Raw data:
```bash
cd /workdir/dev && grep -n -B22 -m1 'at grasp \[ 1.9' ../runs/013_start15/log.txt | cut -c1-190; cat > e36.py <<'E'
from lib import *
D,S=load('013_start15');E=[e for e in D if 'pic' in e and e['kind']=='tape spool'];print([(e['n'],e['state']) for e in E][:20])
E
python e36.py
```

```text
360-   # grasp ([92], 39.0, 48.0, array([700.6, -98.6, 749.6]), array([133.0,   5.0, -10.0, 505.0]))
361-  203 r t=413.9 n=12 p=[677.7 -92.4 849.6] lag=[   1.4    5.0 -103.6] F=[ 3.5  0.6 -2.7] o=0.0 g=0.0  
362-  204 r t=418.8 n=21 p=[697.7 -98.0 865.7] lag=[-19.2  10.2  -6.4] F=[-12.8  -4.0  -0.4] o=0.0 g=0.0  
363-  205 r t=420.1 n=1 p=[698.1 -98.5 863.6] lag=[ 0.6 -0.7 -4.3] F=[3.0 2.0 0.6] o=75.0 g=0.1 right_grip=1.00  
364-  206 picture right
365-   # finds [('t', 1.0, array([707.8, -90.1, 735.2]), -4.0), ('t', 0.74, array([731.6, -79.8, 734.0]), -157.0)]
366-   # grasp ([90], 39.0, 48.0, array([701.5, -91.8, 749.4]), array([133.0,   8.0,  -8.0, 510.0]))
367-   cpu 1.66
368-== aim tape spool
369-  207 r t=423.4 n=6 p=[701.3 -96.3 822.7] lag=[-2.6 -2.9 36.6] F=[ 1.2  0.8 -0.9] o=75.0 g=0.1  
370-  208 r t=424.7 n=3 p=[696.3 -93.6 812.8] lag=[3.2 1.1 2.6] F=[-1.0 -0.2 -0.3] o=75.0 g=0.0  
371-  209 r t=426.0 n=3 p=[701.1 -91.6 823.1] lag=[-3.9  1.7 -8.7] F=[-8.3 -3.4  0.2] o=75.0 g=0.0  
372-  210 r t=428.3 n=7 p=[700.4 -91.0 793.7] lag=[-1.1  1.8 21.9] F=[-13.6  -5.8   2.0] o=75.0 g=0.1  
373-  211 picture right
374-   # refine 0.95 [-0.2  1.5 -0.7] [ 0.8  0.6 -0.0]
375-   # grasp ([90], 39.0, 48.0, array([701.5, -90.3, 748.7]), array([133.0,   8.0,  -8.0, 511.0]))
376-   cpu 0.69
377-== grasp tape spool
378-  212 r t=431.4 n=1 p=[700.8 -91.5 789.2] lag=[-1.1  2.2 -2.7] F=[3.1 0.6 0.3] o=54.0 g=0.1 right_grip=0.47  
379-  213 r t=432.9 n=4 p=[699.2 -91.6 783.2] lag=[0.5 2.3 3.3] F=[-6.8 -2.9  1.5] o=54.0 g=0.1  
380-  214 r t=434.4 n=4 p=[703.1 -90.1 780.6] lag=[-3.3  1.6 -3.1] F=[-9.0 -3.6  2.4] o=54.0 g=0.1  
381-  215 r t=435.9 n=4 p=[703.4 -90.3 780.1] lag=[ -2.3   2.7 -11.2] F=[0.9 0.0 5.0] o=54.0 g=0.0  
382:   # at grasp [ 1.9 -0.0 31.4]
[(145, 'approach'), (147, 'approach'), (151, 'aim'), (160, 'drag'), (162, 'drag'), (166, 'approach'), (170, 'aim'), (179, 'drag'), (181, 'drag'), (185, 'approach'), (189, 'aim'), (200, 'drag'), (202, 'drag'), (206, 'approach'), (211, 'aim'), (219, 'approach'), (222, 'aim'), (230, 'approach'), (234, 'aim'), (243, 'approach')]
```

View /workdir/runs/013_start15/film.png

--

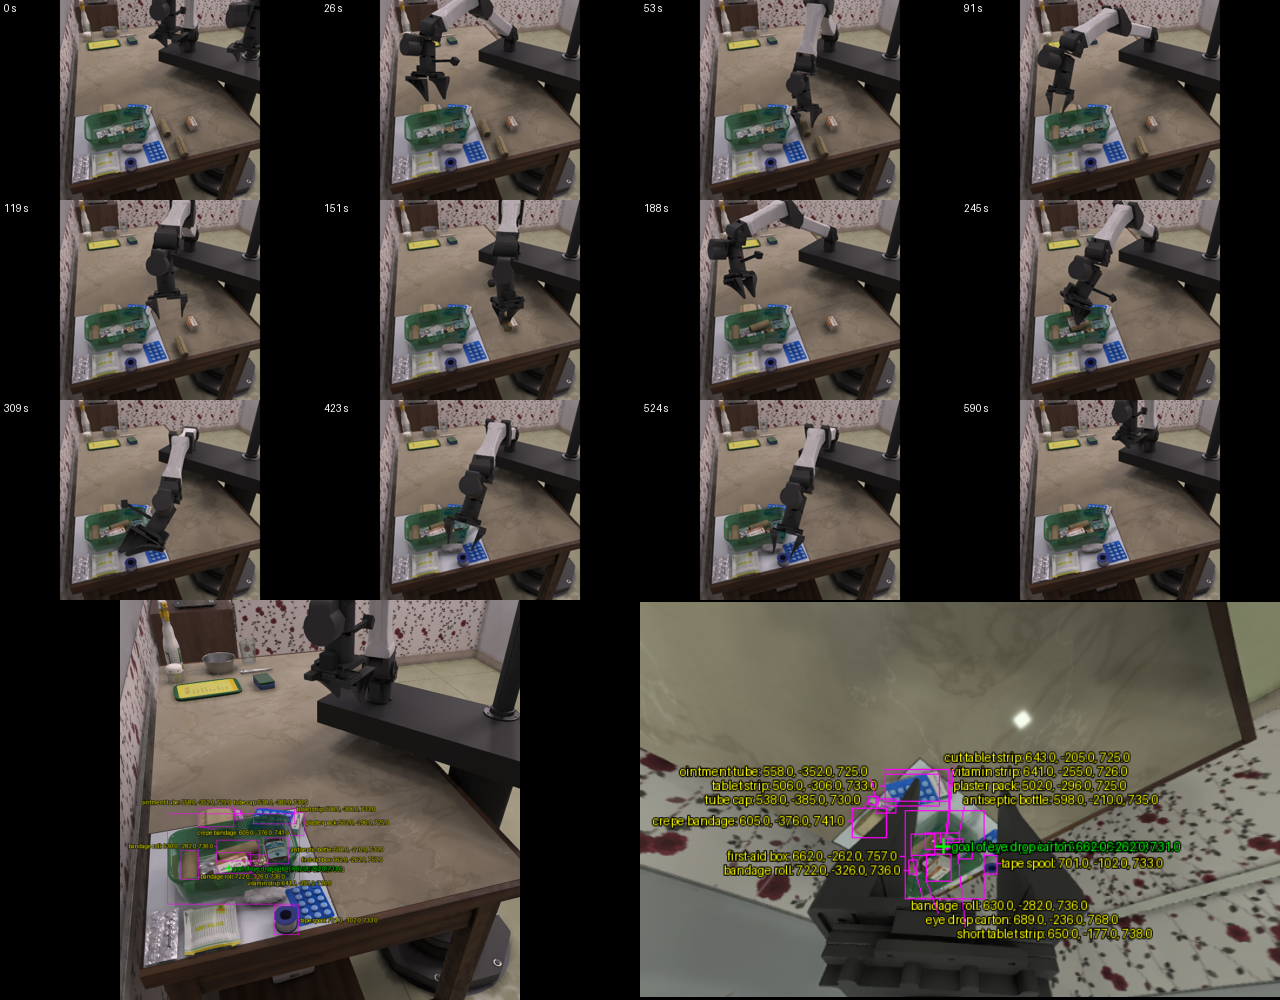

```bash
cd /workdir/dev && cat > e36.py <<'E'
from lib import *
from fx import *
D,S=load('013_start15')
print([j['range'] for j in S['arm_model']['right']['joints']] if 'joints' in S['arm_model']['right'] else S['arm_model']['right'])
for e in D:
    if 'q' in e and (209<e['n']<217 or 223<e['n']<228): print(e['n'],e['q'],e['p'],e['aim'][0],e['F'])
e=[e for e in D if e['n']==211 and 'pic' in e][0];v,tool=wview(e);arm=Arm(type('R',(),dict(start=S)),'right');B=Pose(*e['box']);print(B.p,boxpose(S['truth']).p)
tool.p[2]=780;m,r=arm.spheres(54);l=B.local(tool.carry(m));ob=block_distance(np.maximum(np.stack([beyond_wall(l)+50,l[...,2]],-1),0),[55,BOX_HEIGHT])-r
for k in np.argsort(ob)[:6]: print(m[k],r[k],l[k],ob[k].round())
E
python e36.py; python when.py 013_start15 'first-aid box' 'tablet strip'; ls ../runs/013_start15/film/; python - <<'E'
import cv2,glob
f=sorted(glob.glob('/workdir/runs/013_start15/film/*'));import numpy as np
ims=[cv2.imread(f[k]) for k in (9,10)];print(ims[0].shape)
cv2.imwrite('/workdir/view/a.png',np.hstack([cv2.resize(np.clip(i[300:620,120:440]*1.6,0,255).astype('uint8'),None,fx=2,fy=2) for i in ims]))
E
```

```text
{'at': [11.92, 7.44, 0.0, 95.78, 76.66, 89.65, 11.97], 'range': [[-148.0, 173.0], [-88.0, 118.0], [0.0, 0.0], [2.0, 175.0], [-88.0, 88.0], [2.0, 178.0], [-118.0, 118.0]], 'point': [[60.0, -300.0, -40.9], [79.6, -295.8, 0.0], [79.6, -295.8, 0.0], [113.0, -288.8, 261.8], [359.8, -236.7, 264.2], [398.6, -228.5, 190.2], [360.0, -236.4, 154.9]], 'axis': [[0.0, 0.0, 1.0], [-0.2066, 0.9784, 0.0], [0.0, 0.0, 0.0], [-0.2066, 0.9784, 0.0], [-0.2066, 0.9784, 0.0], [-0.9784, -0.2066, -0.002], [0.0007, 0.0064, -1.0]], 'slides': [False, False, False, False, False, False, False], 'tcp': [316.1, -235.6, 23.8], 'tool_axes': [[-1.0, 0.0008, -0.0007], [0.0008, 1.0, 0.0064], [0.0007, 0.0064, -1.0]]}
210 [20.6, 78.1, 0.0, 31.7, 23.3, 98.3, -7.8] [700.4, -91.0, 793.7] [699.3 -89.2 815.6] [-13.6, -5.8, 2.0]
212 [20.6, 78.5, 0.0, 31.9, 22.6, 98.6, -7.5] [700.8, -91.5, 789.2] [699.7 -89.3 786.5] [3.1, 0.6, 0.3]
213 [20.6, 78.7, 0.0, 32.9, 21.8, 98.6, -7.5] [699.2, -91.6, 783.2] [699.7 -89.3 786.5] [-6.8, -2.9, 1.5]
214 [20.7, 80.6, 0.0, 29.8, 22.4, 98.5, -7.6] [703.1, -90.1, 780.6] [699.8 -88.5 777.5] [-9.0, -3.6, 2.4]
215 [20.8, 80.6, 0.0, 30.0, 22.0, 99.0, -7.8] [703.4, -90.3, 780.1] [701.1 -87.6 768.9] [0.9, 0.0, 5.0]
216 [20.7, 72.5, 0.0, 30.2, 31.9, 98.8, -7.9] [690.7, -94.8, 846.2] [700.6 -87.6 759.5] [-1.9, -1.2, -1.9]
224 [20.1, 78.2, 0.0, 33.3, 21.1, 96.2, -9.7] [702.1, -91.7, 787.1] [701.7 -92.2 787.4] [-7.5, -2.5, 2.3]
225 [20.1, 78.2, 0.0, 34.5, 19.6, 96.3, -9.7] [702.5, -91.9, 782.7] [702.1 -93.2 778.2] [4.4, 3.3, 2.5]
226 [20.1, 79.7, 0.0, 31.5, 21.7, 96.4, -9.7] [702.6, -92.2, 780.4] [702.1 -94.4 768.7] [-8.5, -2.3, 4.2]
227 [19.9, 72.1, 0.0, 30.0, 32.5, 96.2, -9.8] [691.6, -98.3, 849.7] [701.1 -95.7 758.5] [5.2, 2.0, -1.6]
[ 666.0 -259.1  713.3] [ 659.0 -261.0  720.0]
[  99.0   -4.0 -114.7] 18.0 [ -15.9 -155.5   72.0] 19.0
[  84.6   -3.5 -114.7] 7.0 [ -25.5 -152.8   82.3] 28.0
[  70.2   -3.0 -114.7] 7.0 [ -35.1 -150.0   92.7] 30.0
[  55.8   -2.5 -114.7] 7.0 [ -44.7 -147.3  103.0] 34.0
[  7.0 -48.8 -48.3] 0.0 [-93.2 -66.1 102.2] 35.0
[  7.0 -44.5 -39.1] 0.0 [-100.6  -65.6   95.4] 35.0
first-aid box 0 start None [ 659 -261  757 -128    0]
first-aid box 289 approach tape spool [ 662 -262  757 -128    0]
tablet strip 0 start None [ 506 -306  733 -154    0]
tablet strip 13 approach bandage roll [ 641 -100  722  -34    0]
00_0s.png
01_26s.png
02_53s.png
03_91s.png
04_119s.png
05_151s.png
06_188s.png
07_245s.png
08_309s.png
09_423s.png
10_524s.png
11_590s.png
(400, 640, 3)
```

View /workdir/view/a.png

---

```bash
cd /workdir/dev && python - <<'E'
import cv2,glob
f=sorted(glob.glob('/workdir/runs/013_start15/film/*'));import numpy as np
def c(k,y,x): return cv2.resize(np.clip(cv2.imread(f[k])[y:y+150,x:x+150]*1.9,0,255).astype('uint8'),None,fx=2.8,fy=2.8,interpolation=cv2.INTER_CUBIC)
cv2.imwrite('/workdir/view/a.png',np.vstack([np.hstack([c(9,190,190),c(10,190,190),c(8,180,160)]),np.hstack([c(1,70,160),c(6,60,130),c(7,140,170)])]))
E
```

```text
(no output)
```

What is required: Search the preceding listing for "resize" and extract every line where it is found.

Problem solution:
cv2.imwrite('/workdir/view/a.png',np.hstack([cv2.resize(np.clip(i[300:620,120:440]*1.6,0,255).astype('uint8'),None,fx=2,fy=2) for i in ims]))
def c(k,y,x): return cv2.resize(np.clip(cv2.imread(f[k])[y:y+150,x:x+150]*1.9,0,255).astype('uint8'),None,fx=2.8,fy=2.8,interpolation=cv2.INTER_CUBIC)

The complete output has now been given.